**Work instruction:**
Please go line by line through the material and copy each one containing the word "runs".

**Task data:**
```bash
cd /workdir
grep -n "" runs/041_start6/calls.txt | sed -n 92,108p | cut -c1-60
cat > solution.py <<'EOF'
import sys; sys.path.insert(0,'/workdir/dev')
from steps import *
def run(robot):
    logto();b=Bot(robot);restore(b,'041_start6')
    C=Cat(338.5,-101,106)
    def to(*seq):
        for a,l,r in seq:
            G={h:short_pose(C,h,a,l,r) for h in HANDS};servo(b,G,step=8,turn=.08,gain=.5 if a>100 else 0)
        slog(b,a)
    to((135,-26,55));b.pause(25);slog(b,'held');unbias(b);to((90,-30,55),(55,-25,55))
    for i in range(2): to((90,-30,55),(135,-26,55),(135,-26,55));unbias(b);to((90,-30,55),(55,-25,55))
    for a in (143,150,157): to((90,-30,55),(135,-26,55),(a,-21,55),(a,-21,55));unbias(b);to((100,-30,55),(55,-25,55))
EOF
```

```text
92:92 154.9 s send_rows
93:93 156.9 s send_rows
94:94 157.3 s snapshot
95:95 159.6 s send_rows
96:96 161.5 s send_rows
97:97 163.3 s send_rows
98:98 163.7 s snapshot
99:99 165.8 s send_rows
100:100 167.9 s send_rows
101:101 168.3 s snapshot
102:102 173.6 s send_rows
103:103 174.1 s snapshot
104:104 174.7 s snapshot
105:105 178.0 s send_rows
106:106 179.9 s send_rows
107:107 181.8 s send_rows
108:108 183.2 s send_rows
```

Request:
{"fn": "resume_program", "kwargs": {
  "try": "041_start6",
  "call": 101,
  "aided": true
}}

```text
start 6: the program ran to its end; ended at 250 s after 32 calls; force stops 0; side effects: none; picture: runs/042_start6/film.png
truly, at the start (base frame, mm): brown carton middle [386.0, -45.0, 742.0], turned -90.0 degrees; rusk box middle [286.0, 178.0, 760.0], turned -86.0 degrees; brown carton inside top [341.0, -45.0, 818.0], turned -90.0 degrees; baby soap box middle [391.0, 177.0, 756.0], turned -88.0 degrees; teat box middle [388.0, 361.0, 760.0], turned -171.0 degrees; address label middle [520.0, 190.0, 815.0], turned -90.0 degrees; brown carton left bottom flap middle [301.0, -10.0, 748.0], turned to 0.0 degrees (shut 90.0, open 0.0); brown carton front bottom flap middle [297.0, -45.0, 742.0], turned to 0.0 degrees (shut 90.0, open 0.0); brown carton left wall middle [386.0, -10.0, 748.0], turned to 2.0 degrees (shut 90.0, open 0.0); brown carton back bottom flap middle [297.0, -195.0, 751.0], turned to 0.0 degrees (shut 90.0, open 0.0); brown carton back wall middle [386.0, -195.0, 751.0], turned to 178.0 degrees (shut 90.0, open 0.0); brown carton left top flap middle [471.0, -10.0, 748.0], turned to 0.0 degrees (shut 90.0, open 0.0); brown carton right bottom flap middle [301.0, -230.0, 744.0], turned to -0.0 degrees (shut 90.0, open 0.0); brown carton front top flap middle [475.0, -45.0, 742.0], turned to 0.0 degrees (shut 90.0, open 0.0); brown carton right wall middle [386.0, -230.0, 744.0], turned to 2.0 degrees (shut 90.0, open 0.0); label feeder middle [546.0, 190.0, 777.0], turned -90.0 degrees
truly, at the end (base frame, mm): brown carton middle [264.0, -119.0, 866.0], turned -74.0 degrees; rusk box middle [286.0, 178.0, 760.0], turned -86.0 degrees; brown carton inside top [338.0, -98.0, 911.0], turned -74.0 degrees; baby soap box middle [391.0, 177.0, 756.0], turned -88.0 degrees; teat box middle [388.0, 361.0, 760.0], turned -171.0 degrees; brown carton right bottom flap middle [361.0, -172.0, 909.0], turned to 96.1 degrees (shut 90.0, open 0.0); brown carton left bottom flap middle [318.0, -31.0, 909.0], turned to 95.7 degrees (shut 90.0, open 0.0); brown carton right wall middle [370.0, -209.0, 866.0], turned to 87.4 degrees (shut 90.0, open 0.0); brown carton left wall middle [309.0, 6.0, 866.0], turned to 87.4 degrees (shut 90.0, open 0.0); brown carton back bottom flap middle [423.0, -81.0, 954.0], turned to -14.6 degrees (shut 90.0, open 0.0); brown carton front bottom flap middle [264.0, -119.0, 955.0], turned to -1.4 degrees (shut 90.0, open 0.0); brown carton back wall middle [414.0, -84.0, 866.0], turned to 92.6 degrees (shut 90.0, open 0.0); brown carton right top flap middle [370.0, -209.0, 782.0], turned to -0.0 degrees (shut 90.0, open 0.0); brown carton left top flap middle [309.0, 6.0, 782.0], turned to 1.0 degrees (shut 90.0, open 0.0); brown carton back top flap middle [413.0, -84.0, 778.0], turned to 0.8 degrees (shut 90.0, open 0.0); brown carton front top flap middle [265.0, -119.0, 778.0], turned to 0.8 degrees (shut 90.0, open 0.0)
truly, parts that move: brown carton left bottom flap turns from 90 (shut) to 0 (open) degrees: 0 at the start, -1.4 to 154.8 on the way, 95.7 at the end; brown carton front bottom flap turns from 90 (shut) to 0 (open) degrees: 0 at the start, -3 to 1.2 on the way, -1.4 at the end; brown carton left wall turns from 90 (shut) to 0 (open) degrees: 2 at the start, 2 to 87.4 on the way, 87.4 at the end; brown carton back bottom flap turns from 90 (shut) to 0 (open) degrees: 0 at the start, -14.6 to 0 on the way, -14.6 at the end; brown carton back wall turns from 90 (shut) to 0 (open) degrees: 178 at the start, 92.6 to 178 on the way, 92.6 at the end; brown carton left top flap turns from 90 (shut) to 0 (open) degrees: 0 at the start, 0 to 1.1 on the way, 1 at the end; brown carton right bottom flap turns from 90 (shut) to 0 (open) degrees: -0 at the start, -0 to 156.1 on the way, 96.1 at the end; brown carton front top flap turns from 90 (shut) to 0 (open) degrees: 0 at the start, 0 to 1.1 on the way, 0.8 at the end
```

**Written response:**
grep -n "" runs/041_start6/calls.txt | sed -n 92,108p | cut -c1-60
start 6: the program ran to its end; ended at 250 s after 32 calls; force stops 0; side effects: none; picture: runs/042_start6/film.png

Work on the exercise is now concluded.